Eurico, o Presbítero - Cap. 12: Capítulo 12 Pág. 76 / 186

A alvorada começava a repintar na terra a claridade do Sol, escondido ainda no Oriente. Os godos, com as armas nas mãos, coroavam as ameias. Do alto de uma das torres Atanagildo observava a campanha, e a fronte entenebrecia-se-lhe com um véu de tristeza.

Naquela noite muitos nobres senhores de terras tinham chegado ao mosteiro, vindos da banda de Légio. Um numeroso exército de árabes aparecera subitamente na véspera junto aos muros da cidade, que logo fora acometida pelos pagãos. Era o que sabiam. Fugitivos desde o aparecimento dos inimigos, ao anoitecer haviam enxergado para aquela parte um clarão grande e duradouro. Se eram as fogueiras dos arraiais árabes, se o incêndio de Légio, não o podiam resolver: só, sim, que seria impossível resistir por largo tempo cidade tão mal defendida a tamanha cópia de infiéis, que não tardariam a derramar-se para o lado do mosteiro, prosseguindo nas suas devastadoras conquistas pela Galécia e pela Tarraconense.

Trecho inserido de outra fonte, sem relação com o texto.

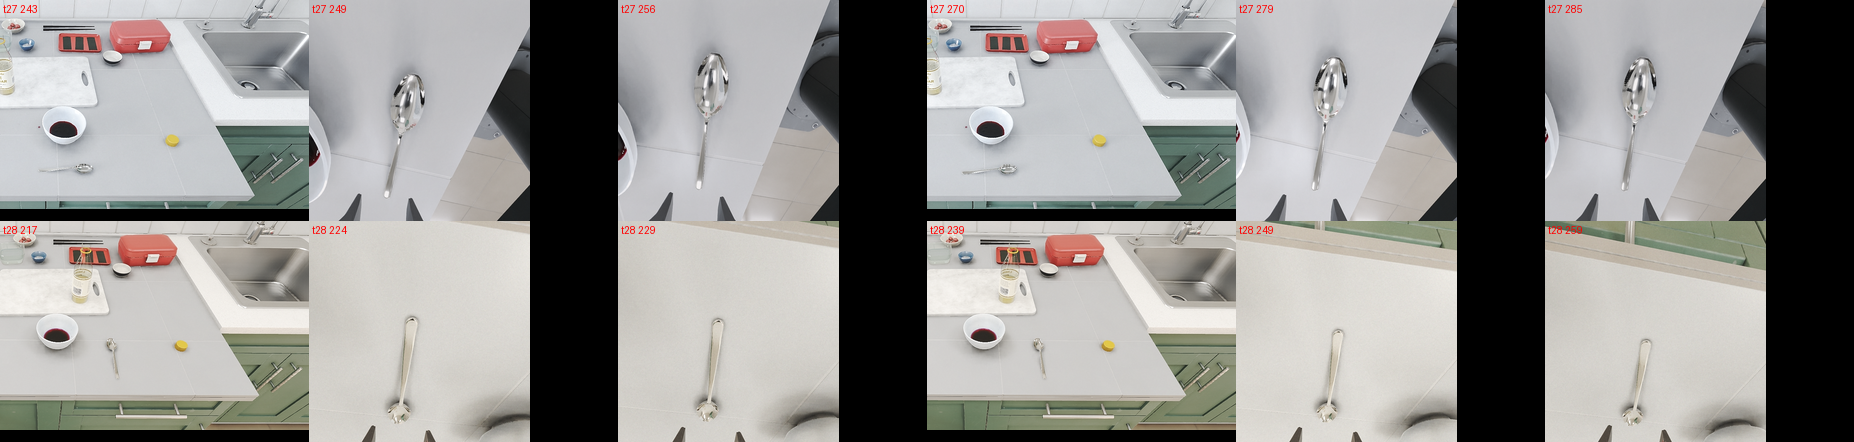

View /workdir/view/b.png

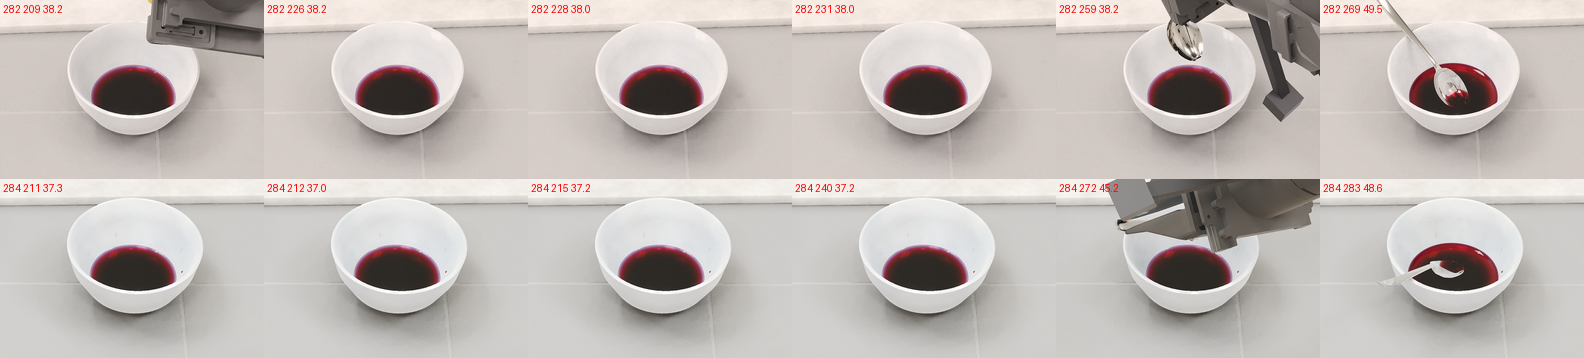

Era esta triste profecia dos fugitivos que se tinha verificado ao romper da manhã. Atanagildo, do alto da torre principal, vira ao longe um vulto negro que descia dos outeiros, onde já alumiava tudo a luz matutina. Esse vulto assemelhava-se a serpe monstruosa que, rolando-se do monte para a planície em colos tortuosos, se lhe reflectissem nas duras conchas os raios solares; porque naquele corpo gigante havia um contínuo e rápido cintilar. Atanagildo percebera o que era, e por isso a tristeza lhe obscurecia a fronte.

Como a faísca eléctrica, o terror espalhara-se no mosteiro apenas se dissera que os árabes se aproximavam. Mais de um coração de guerreiro batia apressado, como o do pobre ostiário que buscara na piedade de Deus o amparo que mal podia esperar das muralhas do forte edifício; do pobre ostiário, que, sem o saber, fora desmentir o hino triunfal da Cruz, diariamente derribada dos altares nos templos profanados da Espanha.